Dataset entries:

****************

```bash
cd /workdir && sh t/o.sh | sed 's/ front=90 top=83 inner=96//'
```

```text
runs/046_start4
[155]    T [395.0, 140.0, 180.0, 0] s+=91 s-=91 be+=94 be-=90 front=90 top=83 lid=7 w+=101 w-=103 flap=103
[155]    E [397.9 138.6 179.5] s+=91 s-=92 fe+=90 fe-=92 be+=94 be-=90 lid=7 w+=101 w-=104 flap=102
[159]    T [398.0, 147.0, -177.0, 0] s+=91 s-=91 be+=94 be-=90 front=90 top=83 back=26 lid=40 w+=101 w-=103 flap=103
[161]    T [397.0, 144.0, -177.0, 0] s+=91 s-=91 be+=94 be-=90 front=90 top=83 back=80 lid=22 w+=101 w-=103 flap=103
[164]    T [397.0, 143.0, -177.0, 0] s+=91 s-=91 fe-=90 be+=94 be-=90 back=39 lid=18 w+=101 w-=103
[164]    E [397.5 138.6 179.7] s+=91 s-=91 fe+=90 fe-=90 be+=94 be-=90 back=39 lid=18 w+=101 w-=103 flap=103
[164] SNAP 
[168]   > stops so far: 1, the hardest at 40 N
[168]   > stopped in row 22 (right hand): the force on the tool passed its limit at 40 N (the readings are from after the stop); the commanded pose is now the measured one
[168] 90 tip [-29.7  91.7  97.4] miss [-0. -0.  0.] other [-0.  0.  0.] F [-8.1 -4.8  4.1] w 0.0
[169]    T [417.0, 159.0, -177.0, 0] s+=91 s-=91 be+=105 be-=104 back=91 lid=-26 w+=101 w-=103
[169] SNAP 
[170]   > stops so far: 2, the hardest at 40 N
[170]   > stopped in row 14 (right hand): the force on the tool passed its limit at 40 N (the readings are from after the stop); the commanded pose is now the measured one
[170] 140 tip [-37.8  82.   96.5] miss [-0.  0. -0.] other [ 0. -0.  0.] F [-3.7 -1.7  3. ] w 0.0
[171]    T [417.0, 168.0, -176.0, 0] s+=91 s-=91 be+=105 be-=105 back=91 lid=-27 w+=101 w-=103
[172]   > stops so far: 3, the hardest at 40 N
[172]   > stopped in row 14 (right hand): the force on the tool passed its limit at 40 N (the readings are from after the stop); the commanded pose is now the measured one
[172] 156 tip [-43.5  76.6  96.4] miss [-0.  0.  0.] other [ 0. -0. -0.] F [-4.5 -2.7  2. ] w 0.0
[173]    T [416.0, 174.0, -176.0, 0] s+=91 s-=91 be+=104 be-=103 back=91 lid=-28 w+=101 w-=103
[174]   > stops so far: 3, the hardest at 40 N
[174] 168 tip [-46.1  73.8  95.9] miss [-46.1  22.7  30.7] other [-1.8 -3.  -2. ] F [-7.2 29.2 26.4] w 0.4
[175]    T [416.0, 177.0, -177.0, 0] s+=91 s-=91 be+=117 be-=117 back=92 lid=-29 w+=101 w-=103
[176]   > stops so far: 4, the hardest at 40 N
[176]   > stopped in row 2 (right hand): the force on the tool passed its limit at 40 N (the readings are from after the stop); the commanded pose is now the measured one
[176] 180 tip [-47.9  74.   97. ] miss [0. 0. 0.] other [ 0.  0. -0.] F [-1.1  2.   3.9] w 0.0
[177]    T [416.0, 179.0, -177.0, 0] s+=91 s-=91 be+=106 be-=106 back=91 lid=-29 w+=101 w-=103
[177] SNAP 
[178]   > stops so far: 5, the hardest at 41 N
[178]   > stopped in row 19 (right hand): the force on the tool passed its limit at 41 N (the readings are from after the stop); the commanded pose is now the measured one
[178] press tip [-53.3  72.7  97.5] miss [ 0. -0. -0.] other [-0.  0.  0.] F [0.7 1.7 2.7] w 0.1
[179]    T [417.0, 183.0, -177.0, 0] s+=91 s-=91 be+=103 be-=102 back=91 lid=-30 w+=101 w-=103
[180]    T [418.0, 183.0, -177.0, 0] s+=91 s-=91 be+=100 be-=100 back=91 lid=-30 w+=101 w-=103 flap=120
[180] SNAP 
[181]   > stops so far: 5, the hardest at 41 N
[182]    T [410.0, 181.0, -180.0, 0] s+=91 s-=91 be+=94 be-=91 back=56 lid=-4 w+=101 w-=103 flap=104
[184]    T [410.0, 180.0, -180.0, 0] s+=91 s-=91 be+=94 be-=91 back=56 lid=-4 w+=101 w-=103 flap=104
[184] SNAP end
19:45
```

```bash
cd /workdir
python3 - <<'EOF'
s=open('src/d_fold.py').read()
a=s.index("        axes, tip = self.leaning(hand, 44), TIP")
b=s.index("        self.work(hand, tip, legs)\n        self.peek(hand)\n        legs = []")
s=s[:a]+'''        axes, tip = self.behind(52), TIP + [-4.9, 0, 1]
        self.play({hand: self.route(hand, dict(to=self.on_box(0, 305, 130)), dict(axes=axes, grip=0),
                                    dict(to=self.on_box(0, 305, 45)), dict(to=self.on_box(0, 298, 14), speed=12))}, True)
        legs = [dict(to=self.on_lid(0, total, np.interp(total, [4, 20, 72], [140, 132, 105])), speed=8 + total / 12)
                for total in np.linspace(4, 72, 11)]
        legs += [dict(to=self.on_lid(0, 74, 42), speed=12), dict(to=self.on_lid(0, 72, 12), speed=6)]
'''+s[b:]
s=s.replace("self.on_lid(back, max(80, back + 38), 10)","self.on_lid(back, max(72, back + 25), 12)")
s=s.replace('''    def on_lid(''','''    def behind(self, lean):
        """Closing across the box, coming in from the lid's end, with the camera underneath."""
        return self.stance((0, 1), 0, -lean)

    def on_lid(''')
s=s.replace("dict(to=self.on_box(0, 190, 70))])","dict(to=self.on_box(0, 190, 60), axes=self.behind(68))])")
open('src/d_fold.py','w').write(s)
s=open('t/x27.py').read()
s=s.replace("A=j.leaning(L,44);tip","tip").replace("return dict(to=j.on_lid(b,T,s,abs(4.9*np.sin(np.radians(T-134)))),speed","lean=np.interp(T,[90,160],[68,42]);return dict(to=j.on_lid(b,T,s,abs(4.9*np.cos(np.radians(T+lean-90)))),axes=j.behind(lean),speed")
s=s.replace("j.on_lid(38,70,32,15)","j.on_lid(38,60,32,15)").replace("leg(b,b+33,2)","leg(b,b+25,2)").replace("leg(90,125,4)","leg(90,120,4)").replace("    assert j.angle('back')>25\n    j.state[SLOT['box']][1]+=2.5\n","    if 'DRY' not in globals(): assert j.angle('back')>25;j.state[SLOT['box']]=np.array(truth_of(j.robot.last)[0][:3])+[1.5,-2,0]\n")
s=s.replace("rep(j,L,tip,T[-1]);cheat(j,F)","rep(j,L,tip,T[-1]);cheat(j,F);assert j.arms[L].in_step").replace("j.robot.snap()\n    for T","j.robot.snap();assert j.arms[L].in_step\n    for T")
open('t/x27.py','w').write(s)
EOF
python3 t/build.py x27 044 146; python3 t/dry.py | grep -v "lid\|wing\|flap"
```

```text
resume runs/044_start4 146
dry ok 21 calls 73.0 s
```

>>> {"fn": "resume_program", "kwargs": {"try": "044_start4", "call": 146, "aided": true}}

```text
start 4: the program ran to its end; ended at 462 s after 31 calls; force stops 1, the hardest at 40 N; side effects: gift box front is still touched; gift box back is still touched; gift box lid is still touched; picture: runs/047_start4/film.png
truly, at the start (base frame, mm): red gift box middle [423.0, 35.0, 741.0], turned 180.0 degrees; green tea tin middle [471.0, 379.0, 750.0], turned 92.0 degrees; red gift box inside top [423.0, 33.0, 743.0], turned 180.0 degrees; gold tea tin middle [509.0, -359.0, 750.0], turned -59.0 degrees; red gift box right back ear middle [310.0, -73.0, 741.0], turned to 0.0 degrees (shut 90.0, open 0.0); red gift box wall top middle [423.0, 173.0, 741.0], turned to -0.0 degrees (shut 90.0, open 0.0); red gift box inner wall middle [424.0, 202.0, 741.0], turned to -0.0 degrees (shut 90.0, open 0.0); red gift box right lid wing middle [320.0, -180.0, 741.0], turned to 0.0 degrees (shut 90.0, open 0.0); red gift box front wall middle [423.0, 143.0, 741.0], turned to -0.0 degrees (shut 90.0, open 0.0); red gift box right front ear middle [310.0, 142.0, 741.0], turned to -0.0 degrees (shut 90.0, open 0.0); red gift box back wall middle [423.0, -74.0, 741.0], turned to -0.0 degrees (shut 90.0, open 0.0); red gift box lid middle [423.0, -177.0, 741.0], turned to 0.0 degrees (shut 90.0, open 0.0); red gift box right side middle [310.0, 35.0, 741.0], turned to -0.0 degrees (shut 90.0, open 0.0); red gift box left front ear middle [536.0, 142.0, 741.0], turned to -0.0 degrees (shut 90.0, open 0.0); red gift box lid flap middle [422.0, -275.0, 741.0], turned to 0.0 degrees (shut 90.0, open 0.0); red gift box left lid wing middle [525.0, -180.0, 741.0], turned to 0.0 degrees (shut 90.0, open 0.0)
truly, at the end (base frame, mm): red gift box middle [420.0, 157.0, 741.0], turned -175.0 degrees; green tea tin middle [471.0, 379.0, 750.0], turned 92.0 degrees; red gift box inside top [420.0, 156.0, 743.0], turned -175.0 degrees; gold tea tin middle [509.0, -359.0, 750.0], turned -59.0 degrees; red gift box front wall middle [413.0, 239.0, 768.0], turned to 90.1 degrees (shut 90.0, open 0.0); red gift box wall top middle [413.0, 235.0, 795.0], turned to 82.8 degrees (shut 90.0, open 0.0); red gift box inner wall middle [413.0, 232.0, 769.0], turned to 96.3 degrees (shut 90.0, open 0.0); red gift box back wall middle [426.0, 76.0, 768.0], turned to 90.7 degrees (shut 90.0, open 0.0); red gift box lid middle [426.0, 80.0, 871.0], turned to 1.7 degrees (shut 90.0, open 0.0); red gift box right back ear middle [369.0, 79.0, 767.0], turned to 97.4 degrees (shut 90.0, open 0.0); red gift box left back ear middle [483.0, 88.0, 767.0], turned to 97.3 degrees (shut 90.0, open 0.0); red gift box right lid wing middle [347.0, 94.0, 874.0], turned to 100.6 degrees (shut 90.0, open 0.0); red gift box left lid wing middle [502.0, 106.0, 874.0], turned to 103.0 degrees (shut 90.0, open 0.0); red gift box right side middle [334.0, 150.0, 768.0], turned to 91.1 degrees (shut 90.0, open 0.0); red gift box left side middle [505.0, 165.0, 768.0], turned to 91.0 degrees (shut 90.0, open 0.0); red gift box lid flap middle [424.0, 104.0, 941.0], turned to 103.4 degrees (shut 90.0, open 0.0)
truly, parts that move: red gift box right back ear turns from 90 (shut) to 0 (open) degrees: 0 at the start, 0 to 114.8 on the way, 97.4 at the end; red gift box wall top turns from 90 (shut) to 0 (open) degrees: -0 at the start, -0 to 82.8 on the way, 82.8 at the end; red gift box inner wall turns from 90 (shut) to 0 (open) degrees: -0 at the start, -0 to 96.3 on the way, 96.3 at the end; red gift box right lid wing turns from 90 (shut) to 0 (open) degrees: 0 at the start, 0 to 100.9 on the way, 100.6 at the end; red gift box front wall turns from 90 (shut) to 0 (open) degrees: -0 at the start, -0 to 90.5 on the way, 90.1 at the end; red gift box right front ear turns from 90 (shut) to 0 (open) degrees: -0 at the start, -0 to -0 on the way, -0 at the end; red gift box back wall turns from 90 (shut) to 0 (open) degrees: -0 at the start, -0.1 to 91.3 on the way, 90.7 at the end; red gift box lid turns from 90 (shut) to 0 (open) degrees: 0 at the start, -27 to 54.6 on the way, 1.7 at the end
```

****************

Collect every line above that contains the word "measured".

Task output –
[168]   > stopped in row 22 (right hand): the force on the tool passed its limit at 40 N (the readings are from after the stop); the commanded pose is now the measured one
[170]   > stopped in row 14 (right hand): the force on the tool passed its limit at 40 N (the readings are from after the stop); the commanded pose is now the measured one
[172]   > stopped in row 14 (right hand): the force on the tool passed its limit at 40 N (the readings are from after the stop); the commanded pose is now the measured one
[176]   > stopped in row 2 (right hand): the force on the tool passed its limit at 40 N (the readings are from after the stop); the commanded pose is now the measured one
[178]   > stopped in row 19 (right hand): the force on the tool passed its limit at 41 N (the readings are from after the stop); the commanded pose is now the measured one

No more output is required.